It’s hot in New Mexico. Really hot! If you work outside, you don’t need the Weather Channel to tell you it’s hot. Even 10 years ago, refrigerated air was not as common as it is today. Better technologies have made it more affordable to have air conditioning.
In 2000, New Mexico State University was beginning to understand the value of having better technologies to improve weather prediction research capability. We needed this capability to offer more relevant education to students in the classroom, and also to the members of the farming, ranching, agriculture, tourism and aviation communities. But 10 years ago we could not offer programs to any of these potential user communities. Why not?
Weather satellites have been around for many years. We watched the news at night, we could see the weather maps. Yet, trying to predict the weather was like trying to predict the stock market: Even the professionals were not good at it. What has changed?
Many more people have learned how to use lots of satellite data and get it into the hands of consumers. We have learned how to write computer applications that take heat, moisture and wind data for Las Cruces, for example, and post those data on the Internet so the information can be downloaded onto an iPhone.
At the same time, that technology has helped to improve weather prediction in the process.
Look at weather satellite data on www.ghcc.msfc.nasa.gov/
You will see weather information for the entire U.S. East Coast. In order for a satellite to take a picture of the entire East Coast, it has to be far away. It would be the same if you wanted to take a picture of your entire house. You have to stand far enough away to get the entire house in the frame of the small camera you are holding your hand. The satellite taking pictures of the entire East Coast is part of a network of satellites operating 26,000 miles away.
Think about how the system works.

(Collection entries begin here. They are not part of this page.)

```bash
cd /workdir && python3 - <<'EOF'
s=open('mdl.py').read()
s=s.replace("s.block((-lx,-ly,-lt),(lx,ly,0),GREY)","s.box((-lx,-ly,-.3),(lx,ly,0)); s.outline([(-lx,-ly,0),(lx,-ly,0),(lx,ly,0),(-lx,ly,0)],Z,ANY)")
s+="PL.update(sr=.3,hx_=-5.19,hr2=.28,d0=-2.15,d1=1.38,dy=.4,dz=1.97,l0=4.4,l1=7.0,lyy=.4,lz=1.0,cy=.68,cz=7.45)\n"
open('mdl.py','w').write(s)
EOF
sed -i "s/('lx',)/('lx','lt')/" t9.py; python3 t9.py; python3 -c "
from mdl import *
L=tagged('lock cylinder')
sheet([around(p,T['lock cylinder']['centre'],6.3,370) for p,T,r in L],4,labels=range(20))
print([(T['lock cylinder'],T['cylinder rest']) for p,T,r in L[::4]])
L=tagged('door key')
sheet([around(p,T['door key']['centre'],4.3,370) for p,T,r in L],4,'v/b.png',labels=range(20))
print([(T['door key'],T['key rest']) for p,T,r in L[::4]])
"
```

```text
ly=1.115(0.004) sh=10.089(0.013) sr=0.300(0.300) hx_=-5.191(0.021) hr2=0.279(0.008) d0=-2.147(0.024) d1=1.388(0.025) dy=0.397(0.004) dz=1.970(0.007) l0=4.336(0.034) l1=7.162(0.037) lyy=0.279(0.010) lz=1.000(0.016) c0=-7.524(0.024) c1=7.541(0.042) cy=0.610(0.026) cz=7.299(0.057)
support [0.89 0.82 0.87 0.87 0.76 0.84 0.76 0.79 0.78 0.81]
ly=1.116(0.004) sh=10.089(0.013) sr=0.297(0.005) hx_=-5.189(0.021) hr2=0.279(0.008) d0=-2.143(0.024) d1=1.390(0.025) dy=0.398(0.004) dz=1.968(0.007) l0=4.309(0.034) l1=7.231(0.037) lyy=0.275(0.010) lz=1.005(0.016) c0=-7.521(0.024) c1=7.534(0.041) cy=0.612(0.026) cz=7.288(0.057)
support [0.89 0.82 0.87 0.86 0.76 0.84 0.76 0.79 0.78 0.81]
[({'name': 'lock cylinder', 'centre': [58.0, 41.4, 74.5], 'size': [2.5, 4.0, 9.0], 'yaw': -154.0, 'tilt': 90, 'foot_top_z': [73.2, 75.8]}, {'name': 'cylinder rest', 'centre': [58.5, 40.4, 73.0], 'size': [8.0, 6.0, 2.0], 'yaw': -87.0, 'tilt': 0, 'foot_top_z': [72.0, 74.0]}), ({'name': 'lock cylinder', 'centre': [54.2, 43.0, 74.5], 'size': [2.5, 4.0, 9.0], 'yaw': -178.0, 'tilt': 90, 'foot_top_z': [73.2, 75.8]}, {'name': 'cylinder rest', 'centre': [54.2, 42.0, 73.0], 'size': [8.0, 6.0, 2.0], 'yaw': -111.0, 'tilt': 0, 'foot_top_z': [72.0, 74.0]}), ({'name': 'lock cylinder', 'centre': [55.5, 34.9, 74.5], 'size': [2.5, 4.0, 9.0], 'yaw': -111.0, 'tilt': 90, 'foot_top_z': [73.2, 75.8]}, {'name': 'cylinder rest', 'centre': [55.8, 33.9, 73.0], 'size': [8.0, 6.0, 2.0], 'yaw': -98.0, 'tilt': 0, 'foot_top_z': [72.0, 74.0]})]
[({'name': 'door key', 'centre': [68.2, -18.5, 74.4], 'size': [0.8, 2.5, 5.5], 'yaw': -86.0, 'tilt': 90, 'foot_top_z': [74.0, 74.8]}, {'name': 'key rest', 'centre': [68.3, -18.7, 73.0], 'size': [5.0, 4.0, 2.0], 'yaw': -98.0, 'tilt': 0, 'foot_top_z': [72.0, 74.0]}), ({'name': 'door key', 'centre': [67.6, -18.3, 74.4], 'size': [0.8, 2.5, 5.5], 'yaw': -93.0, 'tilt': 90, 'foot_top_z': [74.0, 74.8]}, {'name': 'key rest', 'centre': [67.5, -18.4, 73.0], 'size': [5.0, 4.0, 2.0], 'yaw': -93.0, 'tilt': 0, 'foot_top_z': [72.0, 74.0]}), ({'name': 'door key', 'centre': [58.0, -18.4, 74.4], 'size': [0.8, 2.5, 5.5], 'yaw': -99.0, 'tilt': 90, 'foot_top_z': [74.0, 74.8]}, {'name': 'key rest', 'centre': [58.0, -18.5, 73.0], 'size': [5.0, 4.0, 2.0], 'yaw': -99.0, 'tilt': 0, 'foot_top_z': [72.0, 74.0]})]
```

This satellite has instruments that take pictures like our cameras do. If it sees the East Coast, you get a picture you recognize as the outline of the East Coast of the United States – from 26,000 miles away. Most people found this type of imagery uninteresting because it is hard to recognize any detail. And truthfully, early on, much of satellite imagery was not meant for you or I to use.
Fast forward to today, with websites like www.nasa.gov/
This site is configured to allow the viewer to watch hurricanes as they grow, change and move through the Gulf of Mexico. Years ago, you could not get this information on the web. Why not? Personal computers were not capable of processing these images because the applications for personal computers had not been written yet. And even if they were written, the Internet was not capable of delivering the images to millions of computers.
In his book, Megatrends 2000, John Naisbitt predicted that, because of information processing technologies, global economies would emerge and create a period of economic boom by the year 2000. In the first book Naisbitt wrote in 1980, he predicted the power of the “information age” as an irresistible force moving our globe toward a “high tech, high touch” civilization.
Translation: As our ability to process information improved, we would use this information to get “detail” or information we can use.
We have social networking, we have reality TV. We have applications for iPads and Blackberries that give us weather data and more detail about ourselves and others than we can possibly process. We have been through the information age, the economic boom of the first decade of the 21st century. What’s next?
While it is not possible to predict what the impact of increased access to space for humans will mean, increased access to information was impacted by increased access to space. Those of us who live here in southern New Mexico may become part of a new space-based economy – the commercial space economy. I will write more about commercial space in the future.
Right now, it is not rich people who are going to space from Spaceport America. Spaceport America is creating increased access to space for student experiments. Students and teachers are learning how to build instruments to collect data about the atmosphere above the spaceport.
I trust our future to our students. We are giving them access to information. The better the information, the better the decision. It is hot in Las Cruces, and it’s not just our weather.